2. The method according to claim 1, further characterized in that the viscosity of the aromatic polyester polyol compound ranges from approximately 200 to approximately 150,000 centipoises at 25°C.
3. The method according to claim 1, further characterized in that the acidity index of the aromatic polyester polyol compound ranges from approximately 0.1 mg KOH / g to approximately 10 mg KOH / g.
4. The method according to claim 1, further characterized in that the method comprises reacting the components (i), (ii), (iii) and (iv) in a synthesis process in a single container.
5. The method according to claim 1, further characterized in that the reaction does not occur in the presence of a solvent.
6. The method according to claim 1, further characterized in that the aromatic polyester polyol compound has better thermal stability than an aromatic polyester polyol compound not containing an imide portion having similar aromatic content, hydroxyl number, functionality, and acid number.

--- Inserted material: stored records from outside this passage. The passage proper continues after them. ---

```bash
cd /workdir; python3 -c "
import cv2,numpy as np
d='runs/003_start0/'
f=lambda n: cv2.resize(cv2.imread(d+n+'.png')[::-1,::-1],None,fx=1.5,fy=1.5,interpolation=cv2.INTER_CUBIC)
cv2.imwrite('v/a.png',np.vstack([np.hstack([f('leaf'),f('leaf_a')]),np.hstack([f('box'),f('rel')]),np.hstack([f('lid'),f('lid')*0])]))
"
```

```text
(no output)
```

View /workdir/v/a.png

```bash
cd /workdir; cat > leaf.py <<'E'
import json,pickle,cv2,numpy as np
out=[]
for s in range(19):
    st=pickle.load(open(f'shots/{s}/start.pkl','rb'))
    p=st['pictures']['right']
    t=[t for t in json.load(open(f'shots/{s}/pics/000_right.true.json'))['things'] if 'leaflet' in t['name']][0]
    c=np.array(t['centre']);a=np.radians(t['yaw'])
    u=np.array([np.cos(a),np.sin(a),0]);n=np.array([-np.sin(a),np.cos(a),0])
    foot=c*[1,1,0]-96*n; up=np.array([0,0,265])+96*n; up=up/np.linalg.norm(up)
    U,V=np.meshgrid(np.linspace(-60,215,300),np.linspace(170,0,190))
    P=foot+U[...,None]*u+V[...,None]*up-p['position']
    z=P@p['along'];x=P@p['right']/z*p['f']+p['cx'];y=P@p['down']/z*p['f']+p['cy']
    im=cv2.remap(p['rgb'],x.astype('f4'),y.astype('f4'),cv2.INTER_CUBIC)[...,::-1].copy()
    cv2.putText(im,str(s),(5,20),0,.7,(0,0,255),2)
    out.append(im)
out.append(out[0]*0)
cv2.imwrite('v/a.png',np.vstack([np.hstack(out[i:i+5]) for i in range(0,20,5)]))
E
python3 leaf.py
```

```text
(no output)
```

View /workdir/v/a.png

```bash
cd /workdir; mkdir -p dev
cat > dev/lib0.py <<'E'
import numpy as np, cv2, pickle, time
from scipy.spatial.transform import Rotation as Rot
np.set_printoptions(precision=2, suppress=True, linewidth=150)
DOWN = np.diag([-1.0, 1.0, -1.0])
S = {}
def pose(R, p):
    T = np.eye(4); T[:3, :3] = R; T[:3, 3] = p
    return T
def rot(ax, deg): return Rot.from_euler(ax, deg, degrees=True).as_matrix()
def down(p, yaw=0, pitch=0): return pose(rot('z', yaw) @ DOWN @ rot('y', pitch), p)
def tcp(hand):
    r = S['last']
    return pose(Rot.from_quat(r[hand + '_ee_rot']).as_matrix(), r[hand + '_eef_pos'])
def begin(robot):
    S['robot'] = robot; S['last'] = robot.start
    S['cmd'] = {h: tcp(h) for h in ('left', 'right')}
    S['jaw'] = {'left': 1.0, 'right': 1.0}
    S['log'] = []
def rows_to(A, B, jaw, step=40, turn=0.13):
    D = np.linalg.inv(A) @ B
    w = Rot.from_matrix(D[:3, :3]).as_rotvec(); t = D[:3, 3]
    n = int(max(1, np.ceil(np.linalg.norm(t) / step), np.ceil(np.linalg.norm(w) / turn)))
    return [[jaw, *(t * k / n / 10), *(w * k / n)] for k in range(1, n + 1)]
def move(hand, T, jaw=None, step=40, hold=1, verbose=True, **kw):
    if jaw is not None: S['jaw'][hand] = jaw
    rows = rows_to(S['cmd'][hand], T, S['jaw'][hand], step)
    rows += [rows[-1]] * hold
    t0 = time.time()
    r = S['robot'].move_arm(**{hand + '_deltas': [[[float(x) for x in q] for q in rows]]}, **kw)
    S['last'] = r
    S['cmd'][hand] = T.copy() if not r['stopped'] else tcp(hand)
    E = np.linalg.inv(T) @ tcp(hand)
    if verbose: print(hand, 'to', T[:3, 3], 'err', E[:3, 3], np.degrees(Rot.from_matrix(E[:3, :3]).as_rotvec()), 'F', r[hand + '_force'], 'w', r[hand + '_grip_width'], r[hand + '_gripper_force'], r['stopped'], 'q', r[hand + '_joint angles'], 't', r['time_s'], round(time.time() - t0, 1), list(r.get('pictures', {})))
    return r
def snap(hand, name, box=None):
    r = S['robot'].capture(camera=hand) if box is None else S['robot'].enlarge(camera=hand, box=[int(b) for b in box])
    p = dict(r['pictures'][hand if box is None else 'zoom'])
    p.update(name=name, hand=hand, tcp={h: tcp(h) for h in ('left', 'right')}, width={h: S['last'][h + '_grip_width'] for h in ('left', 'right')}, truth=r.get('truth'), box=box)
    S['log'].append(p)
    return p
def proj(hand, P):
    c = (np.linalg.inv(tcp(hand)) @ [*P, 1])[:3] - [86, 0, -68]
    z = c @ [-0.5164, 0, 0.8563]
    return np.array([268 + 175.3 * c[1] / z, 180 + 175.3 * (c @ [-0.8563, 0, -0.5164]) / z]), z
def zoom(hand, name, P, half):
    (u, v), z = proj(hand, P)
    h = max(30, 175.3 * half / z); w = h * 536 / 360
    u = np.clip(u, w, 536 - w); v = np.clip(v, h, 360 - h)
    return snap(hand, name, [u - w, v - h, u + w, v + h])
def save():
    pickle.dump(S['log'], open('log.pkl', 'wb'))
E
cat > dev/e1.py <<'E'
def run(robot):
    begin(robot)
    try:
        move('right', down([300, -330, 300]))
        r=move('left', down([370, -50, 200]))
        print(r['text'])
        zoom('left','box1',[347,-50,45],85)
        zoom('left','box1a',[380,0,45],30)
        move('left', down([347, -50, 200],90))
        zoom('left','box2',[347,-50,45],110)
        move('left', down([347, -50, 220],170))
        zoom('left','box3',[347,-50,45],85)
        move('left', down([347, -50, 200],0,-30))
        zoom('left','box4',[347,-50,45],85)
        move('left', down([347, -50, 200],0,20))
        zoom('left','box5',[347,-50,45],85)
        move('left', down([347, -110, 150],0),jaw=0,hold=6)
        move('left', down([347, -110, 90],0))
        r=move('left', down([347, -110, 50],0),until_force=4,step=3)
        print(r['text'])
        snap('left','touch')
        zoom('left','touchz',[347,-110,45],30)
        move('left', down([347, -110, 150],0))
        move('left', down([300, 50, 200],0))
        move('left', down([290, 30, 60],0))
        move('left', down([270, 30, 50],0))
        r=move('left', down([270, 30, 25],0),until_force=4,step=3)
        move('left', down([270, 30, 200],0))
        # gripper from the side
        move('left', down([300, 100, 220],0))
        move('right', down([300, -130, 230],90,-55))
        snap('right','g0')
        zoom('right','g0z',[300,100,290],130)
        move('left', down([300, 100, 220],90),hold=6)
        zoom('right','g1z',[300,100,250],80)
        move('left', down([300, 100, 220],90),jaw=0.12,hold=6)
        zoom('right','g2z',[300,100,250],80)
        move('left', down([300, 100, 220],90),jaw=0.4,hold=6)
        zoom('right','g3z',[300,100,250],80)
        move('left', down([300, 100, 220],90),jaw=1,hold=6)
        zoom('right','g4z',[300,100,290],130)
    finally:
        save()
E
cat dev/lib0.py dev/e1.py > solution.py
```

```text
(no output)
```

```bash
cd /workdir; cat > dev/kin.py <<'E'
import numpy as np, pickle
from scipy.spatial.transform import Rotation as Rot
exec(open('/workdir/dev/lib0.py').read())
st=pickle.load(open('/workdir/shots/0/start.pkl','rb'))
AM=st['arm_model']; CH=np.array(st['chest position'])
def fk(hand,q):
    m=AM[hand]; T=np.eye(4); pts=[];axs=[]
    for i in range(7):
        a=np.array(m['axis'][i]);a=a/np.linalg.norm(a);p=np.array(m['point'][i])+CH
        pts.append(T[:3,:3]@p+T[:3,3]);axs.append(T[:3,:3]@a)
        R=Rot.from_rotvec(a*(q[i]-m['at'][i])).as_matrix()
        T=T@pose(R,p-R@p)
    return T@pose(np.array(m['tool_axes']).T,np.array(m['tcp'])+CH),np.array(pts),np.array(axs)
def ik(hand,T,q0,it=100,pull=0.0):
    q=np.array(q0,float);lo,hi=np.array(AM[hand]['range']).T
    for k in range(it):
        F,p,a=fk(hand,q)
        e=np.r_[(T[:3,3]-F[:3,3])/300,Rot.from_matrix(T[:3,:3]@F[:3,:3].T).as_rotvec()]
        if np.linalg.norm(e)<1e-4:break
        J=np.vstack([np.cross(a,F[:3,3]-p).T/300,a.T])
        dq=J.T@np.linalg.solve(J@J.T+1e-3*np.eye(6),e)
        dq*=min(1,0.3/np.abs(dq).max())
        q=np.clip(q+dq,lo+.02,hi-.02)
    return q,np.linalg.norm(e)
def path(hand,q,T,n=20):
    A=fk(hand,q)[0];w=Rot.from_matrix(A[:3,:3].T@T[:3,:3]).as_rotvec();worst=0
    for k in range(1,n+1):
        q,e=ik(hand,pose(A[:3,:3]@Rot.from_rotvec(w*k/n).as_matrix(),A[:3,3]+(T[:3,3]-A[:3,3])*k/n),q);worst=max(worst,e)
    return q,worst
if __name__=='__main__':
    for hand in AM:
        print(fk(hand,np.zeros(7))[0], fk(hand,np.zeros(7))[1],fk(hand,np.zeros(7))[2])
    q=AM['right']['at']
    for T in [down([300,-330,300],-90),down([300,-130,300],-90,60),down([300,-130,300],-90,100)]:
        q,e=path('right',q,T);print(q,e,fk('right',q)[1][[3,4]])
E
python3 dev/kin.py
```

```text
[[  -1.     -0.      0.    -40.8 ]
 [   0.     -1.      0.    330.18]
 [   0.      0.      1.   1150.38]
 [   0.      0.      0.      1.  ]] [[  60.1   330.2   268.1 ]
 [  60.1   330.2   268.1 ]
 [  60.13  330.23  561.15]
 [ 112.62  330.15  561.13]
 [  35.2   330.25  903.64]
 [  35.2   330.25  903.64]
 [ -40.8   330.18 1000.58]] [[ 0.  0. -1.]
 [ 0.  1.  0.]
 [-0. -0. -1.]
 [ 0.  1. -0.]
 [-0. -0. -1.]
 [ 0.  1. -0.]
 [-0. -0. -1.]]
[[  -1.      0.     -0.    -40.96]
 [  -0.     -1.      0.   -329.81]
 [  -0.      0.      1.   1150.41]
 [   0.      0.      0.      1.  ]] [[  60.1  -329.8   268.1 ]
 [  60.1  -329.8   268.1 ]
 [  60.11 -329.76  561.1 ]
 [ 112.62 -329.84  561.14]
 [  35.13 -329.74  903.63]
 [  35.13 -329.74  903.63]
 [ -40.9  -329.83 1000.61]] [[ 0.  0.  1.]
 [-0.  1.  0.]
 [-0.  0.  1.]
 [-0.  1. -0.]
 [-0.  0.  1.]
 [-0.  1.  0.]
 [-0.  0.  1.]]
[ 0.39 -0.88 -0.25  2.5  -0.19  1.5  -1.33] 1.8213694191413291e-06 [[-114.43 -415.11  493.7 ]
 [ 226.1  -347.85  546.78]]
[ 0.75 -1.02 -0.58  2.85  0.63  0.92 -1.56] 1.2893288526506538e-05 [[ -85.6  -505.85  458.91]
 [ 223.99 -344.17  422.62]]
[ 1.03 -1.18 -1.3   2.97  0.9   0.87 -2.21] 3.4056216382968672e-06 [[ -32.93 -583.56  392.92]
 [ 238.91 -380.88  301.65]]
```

7. An aromatic polyester polyol compound characterized in that it comprises an amide portion, wherein the aromatic polyester polyol is the reaction product of a reactive mixture comprising: (i) a cyclic anhydride compound comprising Structure (1), Structure (2) or combinations thereof; Structure (1): or ci / Lnn / zznz / E / Yi Structure (2): wherein X is a cyclic anhydride portion, OH or COOH, directly bonded to the structure or through R, which is an aromatic ring, an aliphatic ring, an aliphatic chain radical each containing from 1 to 12 carbon atoms with or without alkyl branching, and with or without heteroatoms comprising O, N, S, etc.yn is an integer from 0 to 1; (i) an italic acid-based compound; (iii) a primary amine compound comprising Structure (3); Structure (3): NH2-RX wherein X is -NH2, -OH, or -COOH, and R is an aromatic ring, an aliphatic ring, an aliphatic chain radical each containing from 1 to 12 carbon atoms with or without alkyl branching, and with or without heteroatoms comprising O, N, S, or combinations thereof; (iv) an aliphatic diol compound; (v) optionally, a high-functionality, low-molecular-weight polyether polyol compound; (vi) optionally, a hydrophobic compound; and wherein the weight ratio of Component (i) to Component (ii) is from 1:24 to 24:1; and wherein the aromatic polyester polyol is liquid at 25SC and comprises a hydroxyl index ranging from approximately 30 to approximately 600.
8. The aromatic polyester polyol compound according to claim 7, further characterized in that the viscosity of the aromatic polyester polyol compound ranges from approximately 200 to approximately 150,000 centipoises at 25°C.
9. The aromatic polyester polyol compound according to claim 7, further characterized in that the acid value of the aromatic polyester polyol compound ranges from approximately 0.1 mg KOH / g to approximately 10 mg KOH / g.
10. The aromatic polyester polyol compound according to claim 7, further characterized in that the method comprises reacting the components (i), (ii), (iii) and (iv) in a single-vessel synthesis process.
11. The aromatic polyester polyol compound according to claim 7, further characterized in that the reaction does not occur in the presence of a solvent.
12. The aromatic polyester polyol compound according to claim 1, further characterized in that the aromatic polyester polyol compound has better thermal stability than an aromatic polyester polyol compound not containing an imide portion having similar aromatic content, hydroxyl number, functionality, and acid number.